I’m rounding out the last month of my first pregnancy with a lot of time on my hands since I have been put on bed rest since the my seventh month. This means I’ve been working and writing less and reading in preparation for this new stage in my life even more while I’ve spent hours in a reclined position.
Many of my friends and health care practitioners have asked what I’ve been reading up on when it comes to my new baby. I’m an extremely observant person and have asked my girlfriends with kids what topics or subjects they wish they had more information on before they had their first baby and birthing experience. The following subjects are as follows: breastfeeding, sleep and diaper training, fitness (more like gaining a responsible amount of weight and losing it afterwards), birthing (what to expect during the birthing process when it comes to our bodies and the different medical approaches), and pregnancy in general (common and rare issues women face during their pregnancies).
This is my list of reading material that I’ve read and referred to time and time again during my pregnancy. I’ve found them very helpful as I’ve embarked upon this journey of the first time mother and while I share the experience with my husband and health care providers during appointments and classes.
1. The Pregnancy Book: Month-by-Month, Everything You Need to Know From America’s Baby Experts – Dr William and Martha Sears
I like this book because it breaks pregnancy down to a month by month reference book as it what’s happening with the baby’s development inside the womb. It works as a great reference book for both mom and dad with illustrations, advice, and information for making the best decisions for the pre-born baby.
2. Mothering Magazine’s Having a Baby, Naturally – Peggy O’Mara, Wendy Ponte, and Jackie Facciolo
Published by the owner of Mothering Magazine, O’Mara combines all of the best information and science into helping mothers have natural and satisfying child birthing experiences. O’Mara goes over the phases of pregnancy, choices for birthing experiences (at home and in the hospital or birthing center), and lots of tips for having the most comfortable and natural pregnancy possible. My husband especially liked this book for the tips he got for making me comfortable and happy.
3. The Birth Book: Everything You Need to Know to Have a Safe and Satisfying Birth – Dr William Sears
Another book by Dr. Sears, The Birth Book takes a mother through the birthing process so that she’s confident to have her baby with self understanding and knowledge about her birthing options. I liked the education on how the body works, the medical options, and possibilities that can happen during the birthing experience. It’s really important for a woman to know exactly what is going on so that she can bypass the fear that leads to complications and unnecessary interventions.
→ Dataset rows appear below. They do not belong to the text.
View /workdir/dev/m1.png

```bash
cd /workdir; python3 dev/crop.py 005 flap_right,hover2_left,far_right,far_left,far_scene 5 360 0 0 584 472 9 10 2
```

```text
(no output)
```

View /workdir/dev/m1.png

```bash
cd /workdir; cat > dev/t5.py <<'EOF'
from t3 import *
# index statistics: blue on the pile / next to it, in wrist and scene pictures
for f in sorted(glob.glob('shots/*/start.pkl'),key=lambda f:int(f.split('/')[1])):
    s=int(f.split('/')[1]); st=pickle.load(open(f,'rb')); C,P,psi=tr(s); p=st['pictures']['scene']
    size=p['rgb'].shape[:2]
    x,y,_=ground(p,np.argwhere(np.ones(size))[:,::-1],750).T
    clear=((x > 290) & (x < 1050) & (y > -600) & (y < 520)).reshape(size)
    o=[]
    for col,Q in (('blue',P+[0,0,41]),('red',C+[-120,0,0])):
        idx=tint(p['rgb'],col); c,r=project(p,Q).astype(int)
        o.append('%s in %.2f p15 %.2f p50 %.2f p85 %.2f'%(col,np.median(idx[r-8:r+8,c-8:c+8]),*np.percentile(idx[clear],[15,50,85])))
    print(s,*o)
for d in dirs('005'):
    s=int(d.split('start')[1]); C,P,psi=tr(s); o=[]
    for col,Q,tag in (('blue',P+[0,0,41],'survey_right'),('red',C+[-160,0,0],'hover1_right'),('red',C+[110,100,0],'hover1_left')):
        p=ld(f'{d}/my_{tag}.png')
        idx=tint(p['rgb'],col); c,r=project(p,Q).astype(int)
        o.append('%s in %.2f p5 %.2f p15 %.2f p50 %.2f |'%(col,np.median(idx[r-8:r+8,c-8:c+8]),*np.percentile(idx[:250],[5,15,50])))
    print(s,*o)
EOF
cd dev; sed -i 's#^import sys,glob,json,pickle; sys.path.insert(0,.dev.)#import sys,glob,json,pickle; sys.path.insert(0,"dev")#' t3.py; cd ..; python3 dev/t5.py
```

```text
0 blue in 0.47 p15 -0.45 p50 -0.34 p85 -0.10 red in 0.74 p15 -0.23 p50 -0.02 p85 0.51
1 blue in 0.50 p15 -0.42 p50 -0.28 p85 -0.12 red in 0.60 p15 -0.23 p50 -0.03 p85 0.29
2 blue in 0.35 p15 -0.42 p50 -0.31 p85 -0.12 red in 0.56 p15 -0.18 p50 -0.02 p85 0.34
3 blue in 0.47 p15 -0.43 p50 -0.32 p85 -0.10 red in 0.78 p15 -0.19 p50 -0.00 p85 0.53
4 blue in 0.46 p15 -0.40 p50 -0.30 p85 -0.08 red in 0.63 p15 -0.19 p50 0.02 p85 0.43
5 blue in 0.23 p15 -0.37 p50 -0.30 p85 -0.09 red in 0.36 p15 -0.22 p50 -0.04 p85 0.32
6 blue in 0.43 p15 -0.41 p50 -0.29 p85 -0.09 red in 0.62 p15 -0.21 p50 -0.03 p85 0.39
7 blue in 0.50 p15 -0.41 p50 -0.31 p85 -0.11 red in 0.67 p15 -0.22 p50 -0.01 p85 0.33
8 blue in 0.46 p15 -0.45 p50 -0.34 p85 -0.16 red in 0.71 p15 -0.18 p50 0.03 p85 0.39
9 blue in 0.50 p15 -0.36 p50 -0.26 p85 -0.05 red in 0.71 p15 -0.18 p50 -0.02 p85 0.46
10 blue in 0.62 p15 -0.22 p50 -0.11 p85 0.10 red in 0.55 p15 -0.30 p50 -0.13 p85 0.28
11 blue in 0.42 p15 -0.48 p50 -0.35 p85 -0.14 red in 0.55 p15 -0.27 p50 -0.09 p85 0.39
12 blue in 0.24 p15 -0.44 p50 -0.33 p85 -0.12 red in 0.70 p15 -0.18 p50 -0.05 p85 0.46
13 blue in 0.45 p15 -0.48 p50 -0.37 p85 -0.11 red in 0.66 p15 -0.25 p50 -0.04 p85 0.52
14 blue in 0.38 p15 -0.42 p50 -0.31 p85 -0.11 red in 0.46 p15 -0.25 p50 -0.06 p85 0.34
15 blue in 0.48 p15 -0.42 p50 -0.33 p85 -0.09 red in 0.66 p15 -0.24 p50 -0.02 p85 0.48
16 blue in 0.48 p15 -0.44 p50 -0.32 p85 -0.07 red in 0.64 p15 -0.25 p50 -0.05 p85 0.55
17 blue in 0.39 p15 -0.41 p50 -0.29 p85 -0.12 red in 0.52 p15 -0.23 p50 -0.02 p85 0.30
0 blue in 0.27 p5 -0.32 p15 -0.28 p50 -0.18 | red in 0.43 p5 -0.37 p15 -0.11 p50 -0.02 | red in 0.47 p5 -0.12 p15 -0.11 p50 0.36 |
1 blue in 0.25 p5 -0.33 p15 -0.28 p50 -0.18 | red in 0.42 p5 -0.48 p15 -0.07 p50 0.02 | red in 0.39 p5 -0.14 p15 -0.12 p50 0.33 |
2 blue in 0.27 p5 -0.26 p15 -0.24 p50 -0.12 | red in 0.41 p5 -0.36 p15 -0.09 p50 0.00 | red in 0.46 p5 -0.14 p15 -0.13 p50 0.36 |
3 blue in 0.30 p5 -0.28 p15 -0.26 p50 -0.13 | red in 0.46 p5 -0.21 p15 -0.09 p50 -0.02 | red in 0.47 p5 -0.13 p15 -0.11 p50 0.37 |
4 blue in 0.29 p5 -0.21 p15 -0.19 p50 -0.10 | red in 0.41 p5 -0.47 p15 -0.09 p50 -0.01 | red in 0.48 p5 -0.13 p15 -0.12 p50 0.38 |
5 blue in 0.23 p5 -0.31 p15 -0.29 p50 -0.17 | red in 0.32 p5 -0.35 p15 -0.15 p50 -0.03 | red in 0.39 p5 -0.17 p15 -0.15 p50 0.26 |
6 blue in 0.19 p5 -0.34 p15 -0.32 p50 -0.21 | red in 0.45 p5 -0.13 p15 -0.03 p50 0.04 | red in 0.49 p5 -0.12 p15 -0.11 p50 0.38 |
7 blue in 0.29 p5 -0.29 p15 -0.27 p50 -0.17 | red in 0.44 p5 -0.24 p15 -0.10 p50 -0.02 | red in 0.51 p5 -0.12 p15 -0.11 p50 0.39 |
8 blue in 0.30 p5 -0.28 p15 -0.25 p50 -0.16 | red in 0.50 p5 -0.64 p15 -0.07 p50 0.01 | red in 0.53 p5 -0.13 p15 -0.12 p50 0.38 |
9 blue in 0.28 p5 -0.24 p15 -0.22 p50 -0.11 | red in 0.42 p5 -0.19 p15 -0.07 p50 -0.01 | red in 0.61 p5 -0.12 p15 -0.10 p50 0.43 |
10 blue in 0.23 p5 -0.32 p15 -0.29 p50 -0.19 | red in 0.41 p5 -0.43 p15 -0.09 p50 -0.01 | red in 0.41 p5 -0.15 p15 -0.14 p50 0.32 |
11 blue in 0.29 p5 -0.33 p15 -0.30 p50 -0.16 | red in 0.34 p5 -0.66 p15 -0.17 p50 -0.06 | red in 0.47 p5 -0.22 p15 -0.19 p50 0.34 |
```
I have been working with a family member who is also a pain management doctor and trained hypnotherapist on ways to handle my birthing experience. In our work together, she has referenced the Mongan Method of HypnoBirthing and assigned me to read the book in between our sessions. In addition to reading this educational and confidence boosting book that focuses on my body’s natural ability to handle pain and give birth naturally, I have been listening to the Mongan mp3 tracks that lead me through self-hypnosis for relaxation, affirmation and visualization. This book, the tracks, and sessions have definitely given me tools to use during uncomfortable times during my pregnancy thus far.
5. The Womanly Art of Breastfeeding – LA LECHE LEAGUE INTERNATIONAL, Diane Wiessinger, Diana West, Teresa Pitman
Breastfeeding, while it may look simple, is a subject that has lead to a lot of confusion and misunderstanding throughout Western societies. Mothers have many questions and issues that surround this natural act that has lead the La Leche League to create a supportive manual full of instructions, tips, and insight on breast feeding as long and as healthily as possible. I have certainly learned a lot from this book and I refer back to it whenever I have a question after talking with fellow mothers.